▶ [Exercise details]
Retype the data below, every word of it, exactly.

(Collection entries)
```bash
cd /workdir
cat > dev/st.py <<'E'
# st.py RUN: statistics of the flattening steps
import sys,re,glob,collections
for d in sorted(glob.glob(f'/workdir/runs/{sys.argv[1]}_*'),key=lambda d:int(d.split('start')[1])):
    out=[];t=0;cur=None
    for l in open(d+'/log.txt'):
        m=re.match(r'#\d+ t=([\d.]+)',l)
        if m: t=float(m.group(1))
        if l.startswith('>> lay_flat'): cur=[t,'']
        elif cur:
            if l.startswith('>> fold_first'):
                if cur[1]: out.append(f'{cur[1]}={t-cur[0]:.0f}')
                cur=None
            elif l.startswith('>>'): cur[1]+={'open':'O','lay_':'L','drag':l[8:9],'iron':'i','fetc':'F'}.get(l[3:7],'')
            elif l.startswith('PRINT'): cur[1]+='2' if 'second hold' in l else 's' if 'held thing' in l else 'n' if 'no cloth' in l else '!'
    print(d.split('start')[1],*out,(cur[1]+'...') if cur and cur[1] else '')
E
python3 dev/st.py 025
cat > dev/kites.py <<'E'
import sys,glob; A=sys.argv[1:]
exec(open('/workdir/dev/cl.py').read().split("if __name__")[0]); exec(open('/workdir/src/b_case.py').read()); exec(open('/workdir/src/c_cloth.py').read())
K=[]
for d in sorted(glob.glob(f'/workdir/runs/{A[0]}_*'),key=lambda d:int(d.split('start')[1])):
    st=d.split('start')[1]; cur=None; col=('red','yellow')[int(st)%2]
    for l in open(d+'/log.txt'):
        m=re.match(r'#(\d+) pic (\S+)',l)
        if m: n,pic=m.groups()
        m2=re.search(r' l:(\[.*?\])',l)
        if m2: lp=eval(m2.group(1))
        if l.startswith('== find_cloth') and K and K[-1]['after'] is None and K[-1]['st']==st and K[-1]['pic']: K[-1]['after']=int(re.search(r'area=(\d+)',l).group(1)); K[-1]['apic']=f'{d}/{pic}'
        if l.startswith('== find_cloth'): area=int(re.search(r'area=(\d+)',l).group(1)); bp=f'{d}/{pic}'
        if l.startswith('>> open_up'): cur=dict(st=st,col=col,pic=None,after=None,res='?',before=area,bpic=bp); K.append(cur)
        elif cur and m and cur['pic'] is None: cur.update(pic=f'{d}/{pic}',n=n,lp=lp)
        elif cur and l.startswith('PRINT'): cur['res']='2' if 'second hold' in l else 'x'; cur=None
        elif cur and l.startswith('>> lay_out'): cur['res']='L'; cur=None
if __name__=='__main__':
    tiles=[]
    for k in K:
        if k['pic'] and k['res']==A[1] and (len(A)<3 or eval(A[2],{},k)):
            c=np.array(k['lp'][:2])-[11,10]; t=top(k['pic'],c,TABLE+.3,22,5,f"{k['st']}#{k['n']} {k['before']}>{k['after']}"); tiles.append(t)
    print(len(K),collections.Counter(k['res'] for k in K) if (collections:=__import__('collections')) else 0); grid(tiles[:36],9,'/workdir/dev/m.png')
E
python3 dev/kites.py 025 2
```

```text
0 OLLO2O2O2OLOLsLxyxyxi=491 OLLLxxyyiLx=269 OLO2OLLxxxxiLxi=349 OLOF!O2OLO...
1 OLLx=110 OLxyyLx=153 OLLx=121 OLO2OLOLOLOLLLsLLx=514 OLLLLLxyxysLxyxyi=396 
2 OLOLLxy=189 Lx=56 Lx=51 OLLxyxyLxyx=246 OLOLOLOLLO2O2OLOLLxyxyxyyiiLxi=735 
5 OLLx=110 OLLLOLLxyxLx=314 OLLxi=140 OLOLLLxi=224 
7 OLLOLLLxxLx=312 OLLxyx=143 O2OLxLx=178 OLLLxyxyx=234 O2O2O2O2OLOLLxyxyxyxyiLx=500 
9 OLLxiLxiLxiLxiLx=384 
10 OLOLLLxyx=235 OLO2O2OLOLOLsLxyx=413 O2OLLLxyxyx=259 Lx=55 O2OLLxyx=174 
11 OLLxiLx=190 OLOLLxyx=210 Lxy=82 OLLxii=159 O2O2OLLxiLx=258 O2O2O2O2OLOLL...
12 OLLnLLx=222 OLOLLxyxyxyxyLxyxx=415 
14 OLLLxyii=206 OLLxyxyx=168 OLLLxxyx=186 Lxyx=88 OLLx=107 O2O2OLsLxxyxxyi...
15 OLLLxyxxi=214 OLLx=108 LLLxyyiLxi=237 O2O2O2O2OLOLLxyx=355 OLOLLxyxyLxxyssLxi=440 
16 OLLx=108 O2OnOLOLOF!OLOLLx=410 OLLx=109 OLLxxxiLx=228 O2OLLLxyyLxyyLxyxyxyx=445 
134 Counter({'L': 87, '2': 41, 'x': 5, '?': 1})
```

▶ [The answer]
```bash
cd /workdir
cat > dev/st.py <<'E'
# st.py RUN: statistics of the flattening steps
import sys,re,glob,collections
for d in sorted(glob.glob(f'/workdir/runs/{sys.argv[1]}_*'),key=lambda d:int(d.split('start')[1])):
    out=[];t=0;cur=None
    for l in open(d+'/log.txt'):
        m=re.match(r'#\d+ t=([\d.]+)',l)
        if m: t=float(m.group(1))
        if l.startswith('>> lay_flat'): cur=[t,'']
        elif cur:
            if l.startswith('>> fold_first'):
                if cur[1]: out.append(f'{cur[1]}={t-cur[0]:.0f}')
                cur=None
            elif l.startswith('>>'): cur[1]+={'open':'O','lay_':'L','drag':l[8:9],'iron':'i','fetc':'F'}.get(l[3:7],'')
            elif l.startswith('PRINT'): cur[1]+='2' if 'second hold' in l else 's' if 'held thing' in l else 'n' if 'no cloth' in l else '!'
    print(d.split('start')[1],*out,(cur[1]+'...') if cur and cur[1] else '')
E
python3 dev/st.py 025
cat > dev/kites.py <<'E'
import sys,glob; A=sys.argv[1:]
exec(open('/workdir/dev/cl.py').read().split("if __name__")[0]); exec(open('/workdir/src/b_case.py').read()); exec(open('/workdir/src/c_cloth.py').read())
K=[]
for d in sorted(glob.glob(f'/workdir/runs/{A[0]}_*'),key=lambda d:int(d.split('start')[1])):
    st=d.split('start')[1]; cur=None; col=('red','yellow')[int(st)%2]
    for l in open(d+'/log.txt'):
        m=re.match(r'#(\d+) pic (\S+)',l)
        if m: n,pic=m.groups()
        m2=re.search(r' l:(\[.*?\])',l)
        if m2: lp=eval(m2.group(1))
        if l.startswith('== find_cloth') and K and K[-1]['after'] is None and K[-1]['st']==st and K[-1]['pic']: K[-1]['after']=int(re.search(r'area=(\d+)',l).group(1)); K[-1]['apic']=f'{d}/{pic}'
        if l.startswith('== find_cloth'): area=int(re.search(r'area=(\d+)',l).group(1)); bp=f'{d}/{pic}'
        if l.startswith('>> open_up'): cur=dict(st=st,col=col,pic=None,after=None,res='?',before=area,bpic=bp); K.append(cur)
        elif cur and m and cur['pic'] is None: cur.update(pic=f'{d}/{pic}',n=n,lp=lp)
        elif cur and l.startswith('PRINT'): cur['res']='2' if 'second hold' in l else 'x'; cur=None
        elif cur and l.startswith('>> lay_out'): cur['res']='L'; cur=None
if __name__=='__main__':
    tiles=[]
    for k in K:
        if k['pic'] and k['res']==A[1] and (len(A)<3 or eval(A[2],{},k)):
            c=np.array(k['lp'][:2])-[11,10]; t=top(k['pic'],c,TABLE+.3,22,5,f"{k['st']}#{k['n']} {k['before']}>{k['after']}"); tiles.append(t)
    print(len(K),collections.Counter(k['res'] for k in K) if (collections:=__import__('collections')) else 0); grid(tiles[:36],9,'/workdir/dev/m.png')
E
python3 dev/kites.py 025 2
```

```text
0 OLLO2O2O2OLOLsLxyxyxi=491 OLLLxxyyiLx=269 OLO2OLLxxxxiLxi=349 OLOF!O2OLO...
1 OLLx=110 OLxyyLx=153 OLLx=121 OLO2OLOLOLOLLLsLLx=514 OLLLLLxyxysLxyxyi=396 
2 OLOLLxy=189 Lx=56 Lx=51 OLLxyxyLxyx=246 OLOLOLOLLO2O2OLOLLxyxyxyyiiLxi=735 
5 OLLx=110 OLLLOLLxyxLx=314 OLLxi=140 OLOLLLxi=224 
7 OLLOLLLxxLx=312 OLLxyx=143 O2OLxLx=178 OLLLxyxyx=234 O2O2O2O2OLOLLxyxyxyxyiLx=500 
9 OLLxiLxiLxiLxiLx=384 
10 OLOLLLxyx=235 OLO2O2OLOLOLsLxyx=413 O2OLLLxyxyx=259 Lx=55 O2OLLxyx=174 
11 OLLxiLx=190 OLOLLxyx=210 Lxy=82 OLLxii=159 O2O2OLLxiLx=258 O2O2O2O2OLOLL...
12 OLLnLLx=222 OLOLLxyxyxyxyLxyxx=415 
14 OLLLxyii=206 OLLxyxyx=168 OLLLxxyx=186 Lxyx=88 OLLx=107 O2O2OLsLxxyxxyi...
15 OLLLxyxxi=214 OLLx=108 LLLxyyiLxi=237 O2O2O2O2OLOLLxyx=355 OLOLLxyxyLxxyssLxi=440 
16 OLLx=108 O2OnOLOLOF!OLOLLx=410 OLLx=109 OLLxxxiLx=228 O2OLLLxyyLxyyLxyxyxyx=445 
134 Counter({'L': 87, '2': 41, 'x': 5, '?': 1})
```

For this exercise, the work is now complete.